Kanundan, anayasadan, referandumdan gem vuruyorlardı utanmadan, "çocuk" katiller sırıtırken polislerle bayraklar altında.

Yalan savaşların sözde kahramanları, o gün kaç sivili katlettiklerini anlatıyordu mikrofonlara. O mikrofonların sahibi kanallar, dünyaya çok iyi bir şey omuş gibi veriyordu katliam haberlerini.

Birileri hala büyük erkek kardeşlerin hükümranlığındaki büyük birliklerin bizi en kısa zamanda kucaklayacağından söz ediyordu. Hem de, en çok insani birliklere ihtiyacımız olduğunu hatırlamamız gereken zamanda; "herkese eşit eğitim hakkı" isteyen gençler coplanırken sokakta. Ve doğmamış bebekler o coplarla ölürken "umudu bakire" annelerinin karnında.

Kimisi ucuz pop şarkılarını müzik, et pazarı koreografileri dans diye satıyordu ve acı olanı çok satıyordu.

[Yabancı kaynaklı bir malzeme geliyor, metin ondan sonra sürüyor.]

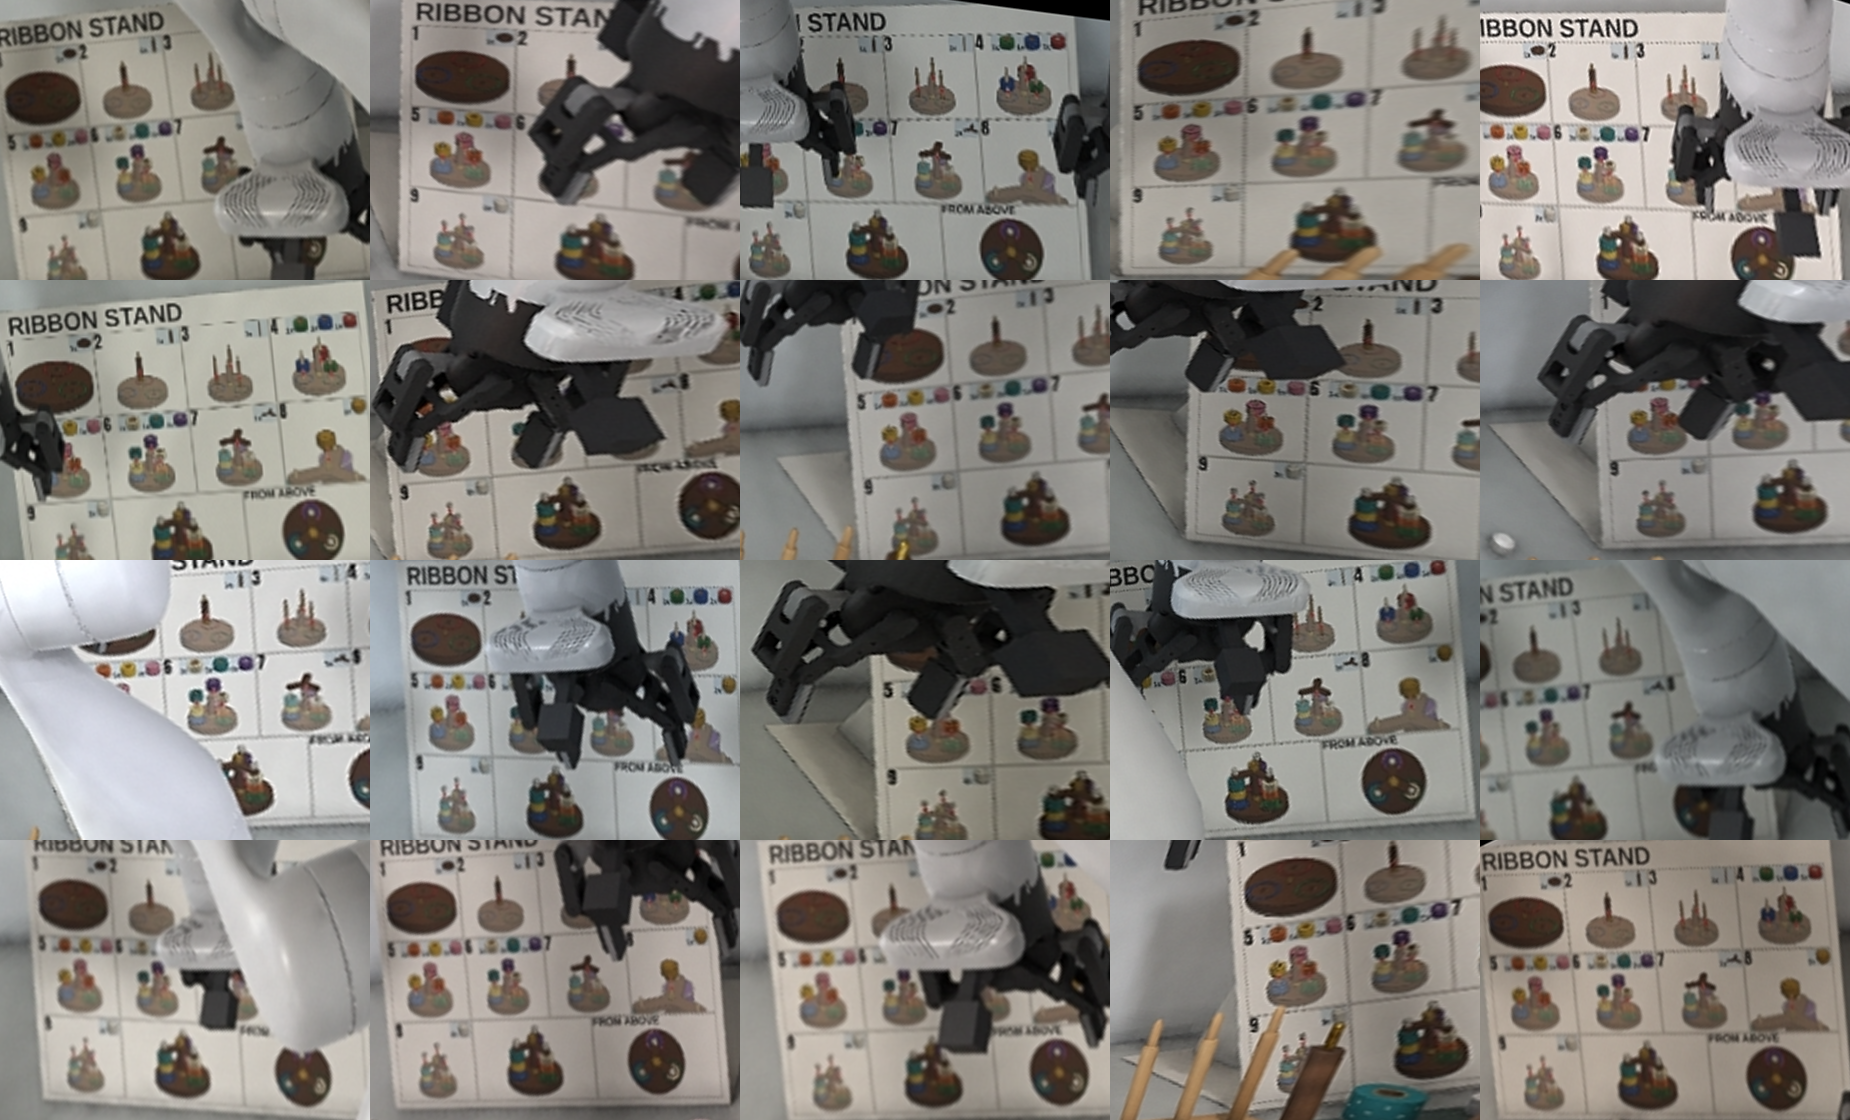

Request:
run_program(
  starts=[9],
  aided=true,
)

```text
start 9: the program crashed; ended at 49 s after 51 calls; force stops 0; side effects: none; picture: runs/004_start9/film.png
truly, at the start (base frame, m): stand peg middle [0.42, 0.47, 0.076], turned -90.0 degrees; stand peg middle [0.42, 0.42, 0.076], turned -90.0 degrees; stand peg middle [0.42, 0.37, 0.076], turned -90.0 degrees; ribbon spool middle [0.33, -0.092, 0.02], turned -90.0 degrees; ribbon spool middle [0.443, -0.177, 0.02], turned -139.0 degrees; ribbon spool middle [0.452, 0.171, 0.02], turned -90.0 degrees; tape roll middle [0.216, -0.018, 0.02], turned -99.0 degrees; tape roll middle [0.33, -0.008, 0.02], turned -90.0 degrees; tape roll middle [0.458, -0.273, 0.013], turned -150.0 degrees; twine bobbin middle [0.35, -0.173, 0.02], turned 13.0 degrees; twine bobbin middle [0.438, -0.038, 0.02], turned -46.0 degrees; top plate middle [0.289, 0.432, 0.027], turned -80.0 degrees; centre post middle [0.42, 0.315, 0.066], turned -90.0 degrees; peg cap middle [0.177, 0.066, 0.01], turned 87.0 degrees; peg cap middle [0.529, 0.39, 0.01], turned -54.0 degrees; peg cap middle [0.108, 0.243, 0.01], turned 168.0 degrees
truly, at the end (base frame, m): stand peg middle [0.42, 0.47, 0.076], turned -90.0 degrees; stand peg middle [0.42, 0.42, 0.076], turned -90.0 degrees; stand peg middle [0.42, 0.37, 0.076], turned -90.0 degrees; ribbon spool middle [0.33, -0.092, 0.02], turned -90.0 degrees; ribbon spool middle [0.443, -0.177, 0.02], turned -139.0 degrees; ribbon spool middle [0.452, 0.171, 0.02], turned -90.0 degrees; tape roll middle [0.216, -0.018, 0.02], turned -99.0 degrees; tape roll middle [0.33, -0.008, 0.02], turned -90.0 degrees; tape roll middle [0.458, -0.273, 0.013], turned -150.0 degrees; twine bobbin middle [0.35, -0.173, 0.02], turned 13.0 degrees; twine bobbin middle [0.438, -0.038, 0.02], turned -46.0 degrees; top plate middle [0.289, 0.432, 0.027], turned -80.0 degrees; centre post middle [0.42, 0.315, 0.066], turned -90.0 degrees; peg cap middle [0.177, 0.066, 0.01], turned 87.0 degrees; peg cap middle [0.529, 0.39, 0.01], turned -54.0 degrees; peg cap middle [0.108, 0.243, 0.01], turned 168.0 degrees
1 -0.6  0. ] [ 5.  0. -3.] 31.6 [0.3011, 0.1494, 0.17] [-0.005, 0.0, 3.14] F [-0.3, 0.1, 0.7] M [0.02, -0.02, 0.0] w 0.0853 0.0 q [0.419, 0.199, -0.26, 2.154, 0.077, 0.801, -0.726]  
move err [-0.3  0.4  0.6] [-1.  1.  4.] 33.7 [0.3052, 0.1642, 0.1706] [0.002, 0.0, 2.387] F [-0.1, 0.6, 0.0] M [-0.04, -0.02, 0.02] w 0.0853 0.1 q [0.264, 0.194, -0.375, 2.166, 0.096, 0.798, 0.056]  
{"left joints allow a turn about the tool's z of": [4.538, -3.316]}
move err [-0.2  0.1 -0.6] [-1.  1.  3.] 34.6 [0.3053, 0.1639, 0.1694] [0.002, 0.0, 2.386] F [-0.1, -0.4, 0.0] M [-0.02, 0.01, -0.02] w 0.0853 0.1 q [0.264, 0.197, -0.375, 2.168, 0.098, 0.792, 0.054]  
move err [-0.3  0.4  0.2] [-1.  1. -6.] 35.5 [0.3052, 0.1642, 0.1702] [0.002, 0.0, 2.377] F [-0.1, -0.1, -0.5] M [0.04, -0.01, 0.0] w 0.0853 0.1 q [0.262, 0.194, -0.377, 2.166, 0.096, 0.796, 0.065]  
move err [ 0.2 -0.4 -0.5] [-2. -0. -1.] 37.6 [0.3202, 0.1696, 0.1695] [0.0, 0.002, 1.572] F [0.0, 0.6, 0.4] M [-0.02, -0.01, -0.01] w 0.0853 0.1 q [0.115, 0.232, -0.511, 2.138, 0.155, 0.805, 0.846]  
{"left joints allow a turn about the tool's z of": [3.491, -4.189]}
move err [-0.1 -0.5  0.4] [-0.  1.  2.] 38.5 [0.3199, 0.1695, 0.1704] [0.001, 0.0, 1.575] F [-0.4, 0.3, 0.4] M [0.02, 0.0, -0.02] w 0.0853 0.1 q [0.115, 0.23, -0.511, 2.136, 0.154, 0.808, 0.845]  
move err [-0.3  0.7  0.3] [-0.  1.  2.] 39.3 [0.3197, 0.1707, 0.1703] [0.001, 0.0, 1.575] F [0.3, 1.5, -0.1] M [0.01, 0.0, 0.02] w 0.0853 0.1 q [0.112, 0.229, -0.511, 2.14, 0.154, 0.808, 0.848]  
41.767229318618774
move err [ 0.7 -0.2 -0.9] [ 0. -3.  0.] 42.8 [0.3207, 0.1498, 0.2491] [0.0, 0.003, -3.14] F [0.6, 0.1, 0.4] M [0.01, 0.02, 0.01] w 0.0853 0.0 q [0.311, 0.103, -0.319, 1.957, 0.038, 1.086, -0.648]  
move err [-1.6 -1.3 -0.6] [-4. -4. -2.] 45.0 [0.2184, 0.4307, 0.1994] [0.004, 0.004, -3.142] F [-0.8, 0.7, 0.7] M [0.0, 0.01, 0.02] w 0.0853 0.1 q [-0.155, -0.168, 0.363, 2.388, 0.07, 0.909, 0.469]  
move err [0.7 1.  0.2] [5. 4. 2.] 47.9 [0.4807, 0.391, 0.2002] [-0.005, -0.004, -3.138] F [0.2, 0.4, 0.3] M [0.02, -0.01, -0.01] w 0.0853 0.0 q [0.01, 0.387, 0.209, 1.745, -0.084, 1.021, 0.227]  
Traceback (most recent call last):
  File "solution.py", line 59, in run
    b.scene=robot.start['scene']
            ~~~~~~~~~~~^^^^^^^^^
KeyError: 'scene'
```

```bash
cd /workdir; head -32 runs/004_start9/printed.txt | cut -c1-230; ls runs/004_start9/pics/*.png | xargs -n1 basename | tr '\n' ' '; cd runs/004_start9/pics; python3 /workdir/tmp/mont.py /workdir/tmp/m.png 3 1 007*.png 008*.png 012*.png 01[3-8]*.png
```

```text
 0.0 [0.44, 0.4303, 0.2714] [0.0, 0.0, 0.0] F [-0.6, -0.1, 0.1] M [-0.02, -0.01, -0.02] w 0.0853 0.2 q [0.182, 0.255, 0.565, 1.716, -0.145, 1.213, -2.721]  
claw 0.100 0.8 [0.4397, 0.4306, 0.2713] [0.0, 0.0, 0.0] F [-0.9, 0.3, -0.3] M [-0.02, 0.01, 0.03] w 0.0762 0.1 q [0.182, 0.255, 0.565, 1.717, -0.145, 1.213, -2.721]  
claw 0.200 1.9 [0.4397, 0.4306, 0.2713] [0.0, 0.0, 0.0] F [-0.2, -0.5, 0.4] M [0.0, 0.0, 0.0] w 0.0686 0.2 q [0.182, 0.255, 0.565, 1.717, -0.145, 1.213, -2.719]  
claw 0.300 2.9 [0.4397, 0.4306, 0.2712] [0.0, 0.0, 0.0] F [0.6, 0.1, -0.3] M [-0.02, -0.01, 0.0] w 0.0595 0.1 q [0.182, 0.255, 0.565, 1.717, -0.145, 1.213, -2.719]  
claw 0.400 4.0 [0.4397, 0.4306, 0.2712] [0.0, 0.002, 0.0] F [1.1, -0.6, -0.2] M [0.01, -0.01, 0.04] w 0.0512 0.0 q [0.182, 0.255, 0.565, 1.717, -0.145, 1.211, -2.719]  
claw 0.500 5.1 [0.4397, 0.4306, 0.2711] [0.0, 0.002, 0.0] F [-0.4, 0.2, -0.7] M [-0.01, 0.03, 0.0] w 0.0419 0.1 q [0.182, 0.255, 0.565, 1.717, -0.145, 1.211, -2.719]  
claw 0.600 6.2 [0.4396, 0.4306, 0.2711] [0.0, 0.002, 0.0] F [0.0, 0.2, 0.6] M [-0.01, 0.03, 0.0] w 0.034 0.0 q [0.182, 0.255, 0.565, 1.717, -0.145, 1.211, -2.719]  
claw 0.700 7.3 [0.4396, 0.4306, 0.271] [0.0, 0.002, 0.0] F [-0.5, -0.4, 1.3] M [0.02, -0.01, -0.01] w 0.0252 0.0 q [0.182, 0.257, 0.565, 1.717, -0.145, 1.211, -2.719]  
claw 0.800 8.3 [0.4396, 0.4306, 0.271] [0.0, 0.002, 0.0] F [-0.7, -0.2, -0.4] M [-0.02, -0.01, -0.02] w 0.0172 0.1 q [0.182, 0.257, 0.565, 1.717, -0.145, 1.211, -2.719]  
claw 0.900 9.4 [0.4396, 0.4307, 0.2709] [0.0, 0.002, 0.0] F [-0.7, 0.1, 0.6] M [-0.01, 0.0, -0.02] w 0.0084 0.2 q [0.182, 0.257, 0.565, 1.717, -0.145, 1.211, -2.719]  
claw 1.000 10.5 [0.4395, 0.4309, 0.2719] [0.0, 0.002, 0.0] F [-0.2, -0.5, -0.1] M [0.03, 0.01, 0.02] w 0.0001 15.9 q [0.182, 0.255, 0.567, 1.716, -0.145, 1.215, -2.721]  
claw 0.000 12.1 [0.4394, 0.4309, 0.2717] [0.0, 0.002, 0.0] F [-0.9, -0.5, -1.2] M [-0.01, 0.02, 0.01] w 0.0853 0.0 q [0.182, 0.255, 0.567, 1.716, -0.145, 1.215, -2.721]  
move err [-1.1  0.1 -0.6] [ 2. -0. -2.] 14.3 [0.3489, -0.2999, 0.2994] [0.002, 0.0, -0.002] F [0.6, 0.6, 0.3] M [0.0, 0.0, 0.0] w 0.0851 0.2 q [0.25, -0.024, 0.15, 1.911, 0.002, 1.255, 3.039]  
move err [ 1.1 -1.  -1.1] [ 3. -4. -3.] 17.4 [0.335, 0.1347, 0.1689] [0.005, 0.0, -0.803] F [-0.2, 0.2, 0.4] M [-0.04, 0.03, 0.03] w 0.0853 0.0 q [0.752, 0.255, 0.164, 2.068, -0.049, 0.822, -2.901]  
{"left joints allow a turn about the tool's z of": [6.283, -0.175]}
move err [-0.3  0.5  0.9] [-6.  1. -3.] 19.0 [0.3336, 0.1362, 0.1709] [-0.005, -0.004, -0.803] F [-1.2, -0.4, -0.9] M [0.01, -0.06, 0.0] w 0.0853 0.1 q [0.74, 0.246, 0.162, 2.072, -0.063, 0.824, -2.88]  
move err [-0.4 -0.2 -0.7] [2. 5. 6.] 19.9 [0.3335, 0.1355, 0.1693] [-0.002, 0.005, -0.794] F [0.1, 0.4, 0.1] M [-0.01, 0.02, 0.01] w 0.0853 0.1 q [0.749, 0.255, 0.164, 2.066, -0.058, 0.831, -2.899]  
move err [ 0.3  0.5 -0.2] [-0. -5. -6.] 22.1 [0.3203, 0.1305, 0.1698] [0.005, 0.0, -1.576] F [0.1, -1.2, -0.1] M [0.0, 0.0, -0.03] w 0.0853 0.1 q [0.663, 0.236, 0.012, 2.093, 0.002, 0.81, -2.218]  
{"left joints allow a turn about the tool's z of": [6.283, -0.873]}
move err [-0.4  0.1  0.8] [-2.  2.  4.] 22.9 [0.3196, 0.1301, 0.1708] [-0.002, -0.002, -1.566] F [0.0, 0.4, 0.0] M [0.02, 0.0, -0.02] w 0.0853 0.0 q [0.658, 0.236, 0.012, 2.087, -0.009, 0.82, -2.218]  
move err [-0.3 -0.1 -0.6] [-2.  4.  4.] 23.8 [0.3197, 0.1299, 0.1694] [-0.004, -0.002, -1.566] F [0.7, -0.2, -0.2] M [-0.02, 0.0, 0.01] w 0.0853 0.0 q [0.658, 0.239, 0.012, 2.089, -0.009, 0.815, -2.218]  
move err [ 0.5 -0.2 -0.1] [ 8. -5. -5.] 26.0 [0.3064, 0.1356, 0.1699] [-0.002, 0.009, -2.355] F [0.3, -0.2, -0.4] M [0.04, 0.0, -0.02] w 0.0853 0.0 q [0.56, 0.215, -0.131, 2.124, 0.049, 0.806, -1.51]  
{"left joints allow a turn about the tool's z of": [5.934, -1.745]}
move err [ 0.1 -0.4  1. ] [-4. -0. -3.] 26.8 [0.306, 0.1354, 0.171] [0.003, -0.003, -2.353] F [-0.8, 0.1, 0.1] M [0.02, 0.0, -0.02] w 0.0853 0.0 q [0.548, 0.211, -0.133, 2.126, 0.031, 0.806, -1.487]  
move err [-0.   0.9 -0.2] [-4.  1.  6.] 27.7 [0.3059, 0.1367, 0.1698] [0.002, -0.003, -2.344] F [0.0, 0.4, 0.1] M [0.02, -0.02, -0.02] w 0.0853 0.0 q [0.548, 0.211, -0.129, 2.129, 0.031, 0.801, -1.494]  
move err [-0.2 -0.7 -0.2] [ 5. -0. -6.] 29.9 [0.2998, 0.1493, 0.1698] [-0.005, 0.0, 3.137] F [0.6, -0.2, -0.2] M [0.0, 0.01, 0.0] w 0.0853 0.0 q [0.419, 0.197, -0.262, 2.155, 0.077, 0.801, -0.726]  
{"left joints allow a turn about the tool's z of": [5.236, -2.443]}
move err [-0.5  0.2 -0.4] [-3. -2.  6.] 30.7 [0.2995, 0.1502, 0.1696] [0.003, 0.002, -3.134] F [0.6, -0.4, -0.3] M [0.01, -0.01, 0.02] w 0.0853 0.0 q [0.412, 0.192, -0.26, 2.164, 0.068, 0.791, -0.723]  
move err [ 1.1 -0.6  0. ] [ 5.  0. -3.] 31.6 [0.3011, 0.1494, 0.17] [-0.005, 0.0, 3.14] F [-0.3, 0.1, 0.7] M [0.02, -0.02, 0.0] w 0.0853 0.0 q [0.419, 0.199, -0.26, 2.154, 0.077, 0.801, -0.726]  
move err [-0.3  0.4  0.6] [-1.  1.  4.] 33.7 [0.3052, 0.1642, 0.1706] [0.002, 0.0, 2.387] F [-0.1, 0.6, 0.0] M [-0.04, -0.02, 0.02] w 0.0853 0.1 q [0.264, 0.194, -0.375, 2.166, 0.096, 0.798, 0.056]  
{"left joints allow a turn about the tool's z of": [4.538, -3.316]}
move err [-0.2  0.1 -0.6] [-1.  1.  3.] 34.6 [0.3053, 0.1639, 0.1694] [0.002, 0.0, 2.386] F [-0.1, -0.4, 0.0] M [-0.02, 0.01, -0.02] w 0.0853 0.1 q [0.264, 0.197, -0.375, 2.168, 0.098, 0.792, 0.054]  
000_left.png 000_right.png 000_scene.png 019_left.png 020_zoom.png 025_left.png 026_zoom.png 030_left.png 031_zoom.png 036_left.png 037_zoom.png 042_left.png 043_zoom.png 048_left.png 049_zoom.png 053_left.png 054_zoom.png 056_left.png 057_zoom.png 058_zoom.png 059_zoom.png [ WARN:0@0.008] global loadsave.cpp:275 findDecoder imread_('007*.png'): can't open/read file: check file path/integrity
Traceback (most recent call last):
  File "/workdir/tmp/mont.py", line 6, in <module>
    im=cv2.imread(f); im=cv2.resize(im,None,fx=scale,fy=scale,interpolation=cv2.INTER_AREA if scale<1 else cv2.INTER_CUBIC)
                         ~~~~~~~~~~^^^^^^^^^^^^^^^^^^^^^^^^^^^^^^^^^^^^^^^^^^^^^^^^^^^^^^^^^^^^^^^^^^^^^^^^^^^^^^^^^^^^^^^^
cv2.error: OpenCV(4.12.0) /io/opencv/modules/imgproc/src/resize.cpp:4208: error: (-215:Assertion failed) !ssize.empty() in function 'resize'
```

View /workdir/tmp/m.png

Edebiyat "Ye, Dua Et, Sev" idi pek çokları için, mizah sazlı, sözlü, dansözlü yandaşlık.

***

10 yıl önce ben 12 yaşımdaydım. Hatırladığım, bildiğim kadarıyla "Onsuz 10 Yıl" da olan olmuş bize anne. Hala Tellere Takılı Uçurtmamız; çünkü biz Türkiyeliyiz anne. Orta Doğu'nun aslında en orta yerinde, acının göbeğinde. Artık hiçbirimiz bilmiyoruz zulmü hangi "bilinmeyen dil" ile anlatacağımızı, böylesi sağırken bir koca ülke.

Ama bu koca ülkede doğan herkes borçlu doğar bana göre. Günü geldiğinde ülkenin ezilmiş, susturulmuş “öteki”lerine karşı borcunu ödemelidir. Öde öde bitmeyecek bir borç olsa da bu. Bir söz, bir eylem; hiç değilse sımsıkı bir yumruk ile. Her ne ile olursa olsun, vicdanı rahat nefes alabilmek için ödemelidir. Bu yüzden, bu yazıyla, güzel insanları anabiliyor olmanın verdiği umuda, yumurta atan ellerin yumruk gibi sapasağlam yüreğine selam olsun.